Frail, elderly residents in nursing homes, long-term care facilities, and assisted living homes are getting evicted at alarming rates because facilities state they can no longer provide care.
Resident Evictions
Evictions top the list of complaints from assisted living residents in nursing homes and long-term care facilities across the country. In 2016, approximately 2,867 complaints were recorded by residents who were evicted from nursing homes, and experts believe that the actual number of evictions is much higher. Frail, elderly residents seem to be the target of most evictions. They are being told by facility staff “we can no longer provide care.”
State-funded facilities, unlike privately-owned facilities, have lenient regulations for documenting resident care. While regulations vary between states, resident evictions are generally allowed for failing to pay facility charges, disobeying facility rules, posing danger to themselves or other residents, or when a facility closes. In state-run homes, loosely drafted regulations allow facilities a lot of flexibility in choosing which residents to admit and when to evict them.
Since many elderly nursing home residents have serious health conditions that affect their physical and mental capacities, they are unaware of their rights. When facing eviction with no support from friends or family, they don’t know what to do. Under federal laws, residents have certain rights if faced with eviction:
- Discharge Notices – A nursing home must send a 30-day written notice to a resident, resident’s designated representative, or the state’s long-term-care ombudsman before discharging or transferring a resident.
- Appeals – Residents facing nursing home evictions have the right to appeal the eviction and demand a hearing.

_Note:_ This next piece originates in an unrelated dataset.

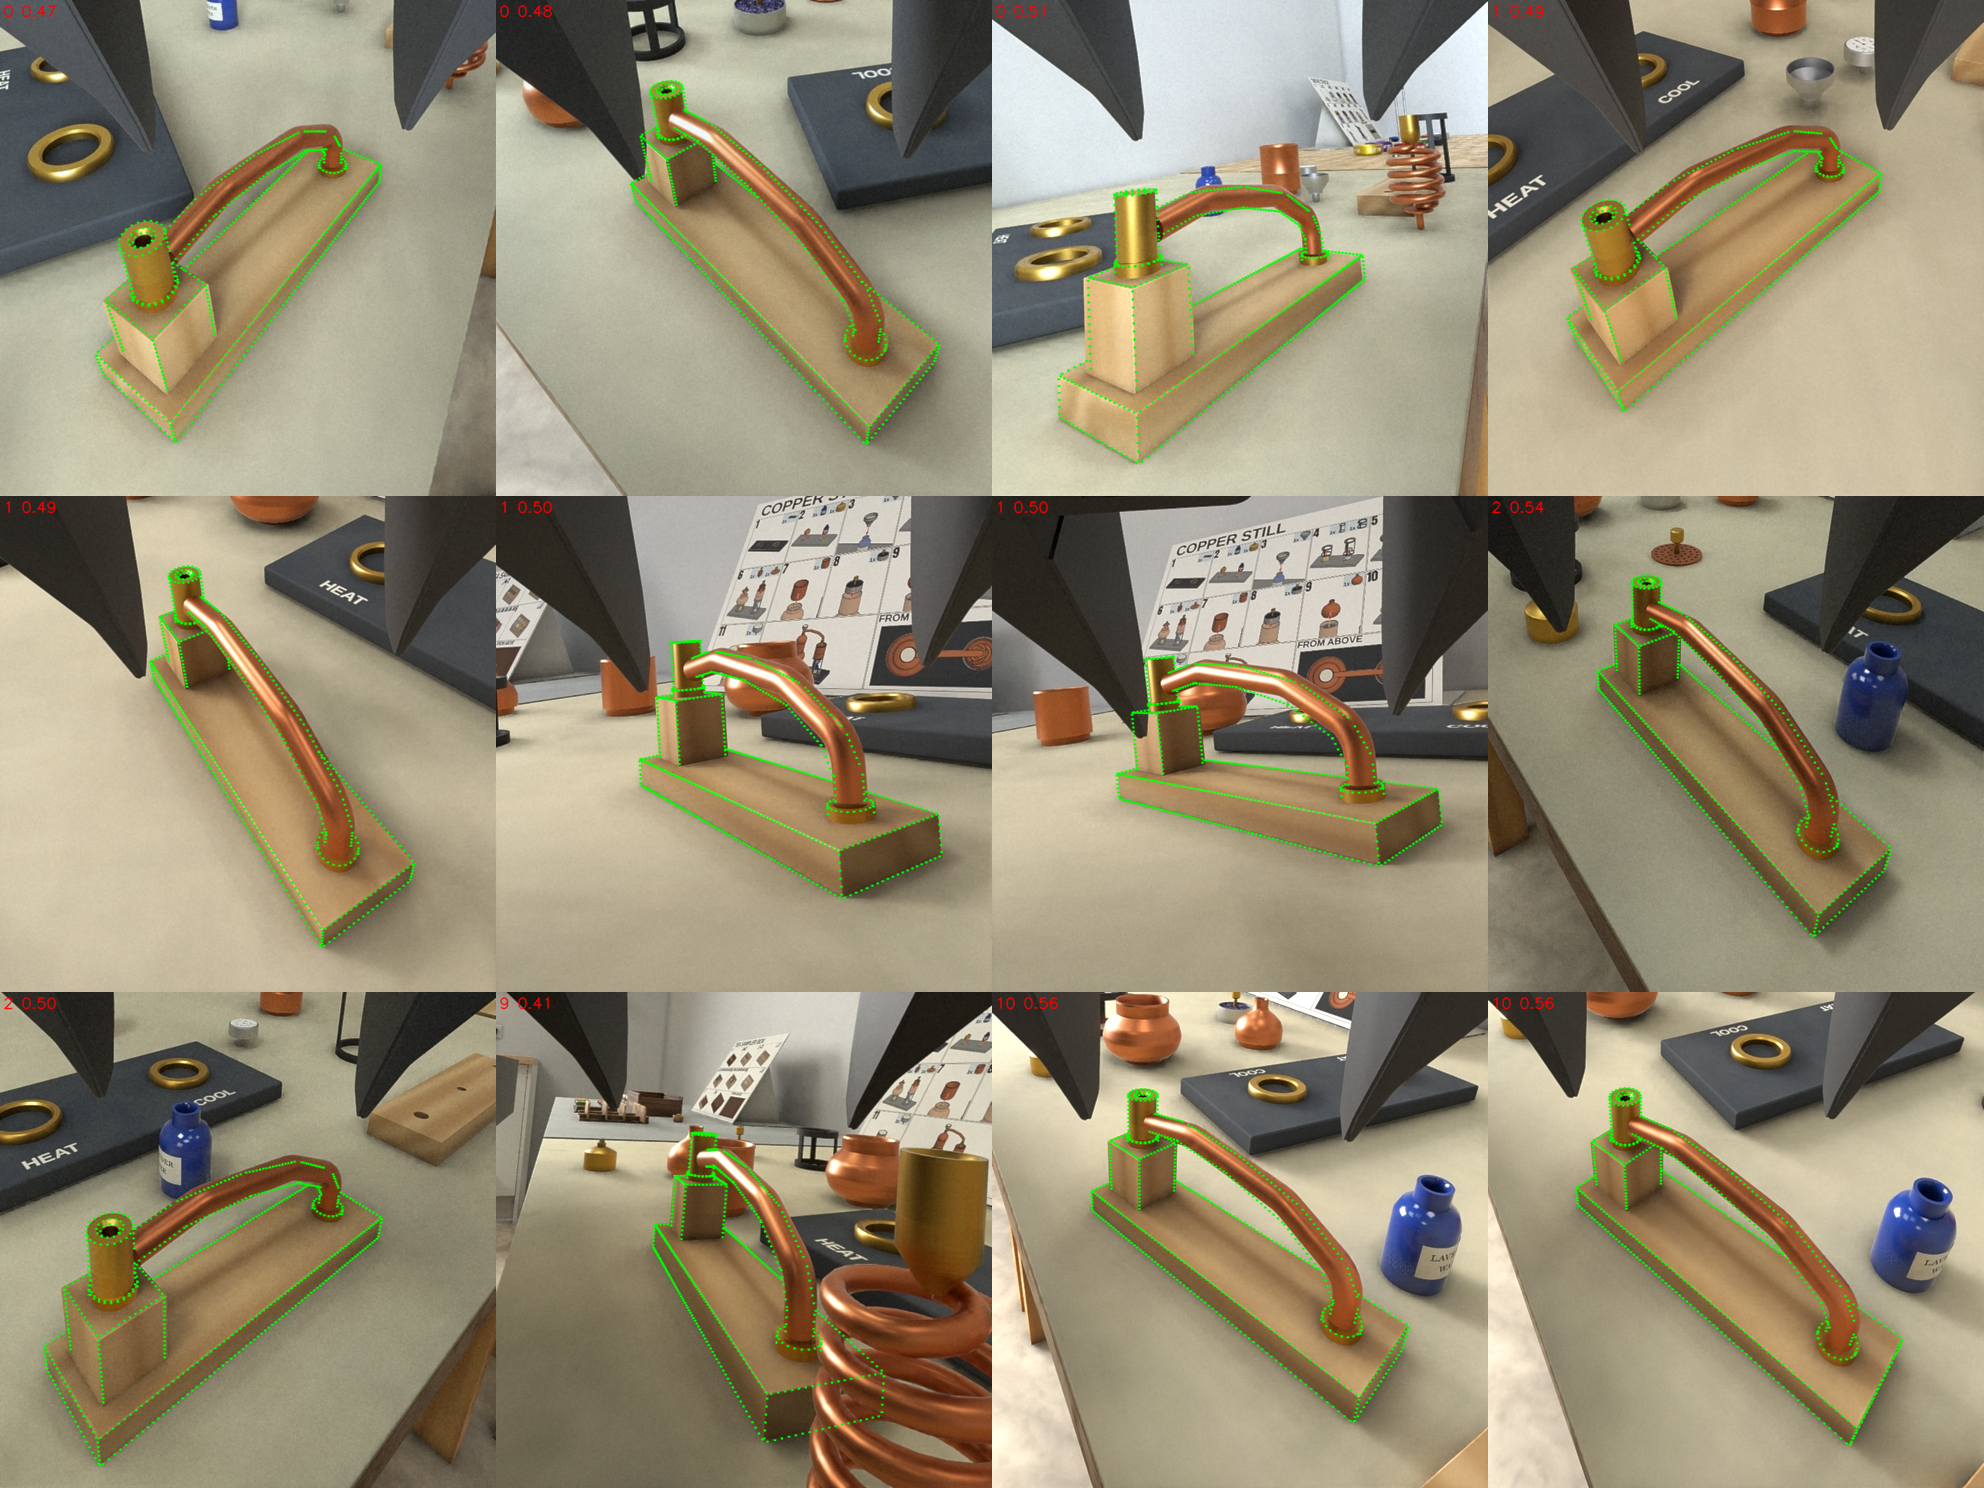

By law, the facility may not evict or transfer the resident while the appeal is pending.
- Medicaid – Residents waiting to get Medicaid cannot be forced to leave a facility.
- Patient Needs – If a facility states that it can no longer meet a resident’s needs, documentation showing the specific needs and how it tried to meet them must be documented before discharge.

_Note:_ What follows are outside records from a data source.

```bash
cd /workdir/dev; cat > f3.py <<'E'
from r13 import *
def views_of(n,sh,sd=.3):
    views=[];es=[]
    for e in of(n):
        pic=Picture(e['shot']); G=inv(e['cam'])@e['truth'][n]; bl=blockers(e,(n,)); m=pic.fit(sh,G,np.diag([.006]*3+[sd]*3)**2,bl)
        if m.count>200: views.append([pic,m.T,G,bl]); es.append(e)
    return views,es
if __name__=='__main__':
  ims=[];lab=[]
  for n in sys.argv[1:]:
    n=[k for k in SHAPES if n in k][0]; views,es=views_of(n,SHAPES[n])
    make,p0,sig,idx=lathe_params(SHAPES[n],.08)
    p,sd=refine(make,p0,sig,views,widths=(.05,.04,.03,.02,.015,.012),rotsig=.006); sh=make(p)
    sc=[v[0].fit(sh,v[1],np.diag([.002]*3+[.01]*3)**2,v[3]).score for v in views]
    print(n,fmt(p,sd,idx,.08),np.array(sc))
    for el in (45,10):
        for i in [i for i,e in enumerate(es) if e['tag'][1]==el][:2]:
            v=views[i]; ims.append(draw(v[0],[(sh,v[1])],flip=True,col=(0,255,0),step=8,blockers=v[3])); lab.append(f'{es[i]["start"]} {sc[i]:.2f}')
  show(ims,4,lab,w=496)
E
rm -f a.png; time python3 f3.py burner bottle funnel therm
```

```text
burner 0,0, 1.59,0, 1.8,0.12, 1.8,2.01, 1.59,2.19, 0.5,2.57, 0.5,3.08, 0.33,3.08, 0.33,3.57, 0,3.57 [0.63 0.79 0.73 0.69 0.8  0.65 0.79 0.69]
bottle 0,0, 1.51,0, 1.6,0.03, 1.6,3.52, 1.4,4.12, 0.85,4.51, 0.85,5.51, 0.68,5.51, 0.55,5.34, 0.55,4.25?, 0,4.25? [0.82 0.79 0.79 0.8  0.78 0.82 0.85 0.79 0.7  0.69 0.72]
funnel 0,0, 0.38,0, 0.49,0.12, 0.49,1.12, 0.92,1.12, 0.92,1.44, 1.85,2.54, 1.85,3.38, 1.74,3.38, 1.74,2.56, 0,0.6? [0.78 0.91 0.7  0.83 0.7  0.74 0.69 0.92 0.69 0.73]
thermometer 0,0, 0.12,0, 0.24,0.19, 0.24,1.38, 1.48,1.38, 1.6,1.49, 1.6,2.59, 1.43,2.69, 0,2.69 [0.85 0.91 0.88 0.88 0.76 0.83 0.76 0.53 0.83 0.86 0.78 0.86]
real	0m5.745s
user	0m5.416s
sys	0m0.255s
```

- Hospitals – If a resident is transferred or discharged to a hospital, the nursing home must hold the resident’s bed for up to two weeks. If the hospital stay is longer, the home must provide the next available bed for Medicaid residents.
To protect residents’ rights and prevent arbitrary evictions and elder abuse, nursing homes are required to post contact information for adult protective services, advocacy groups, state agencies, and the long-term care ombudsman program.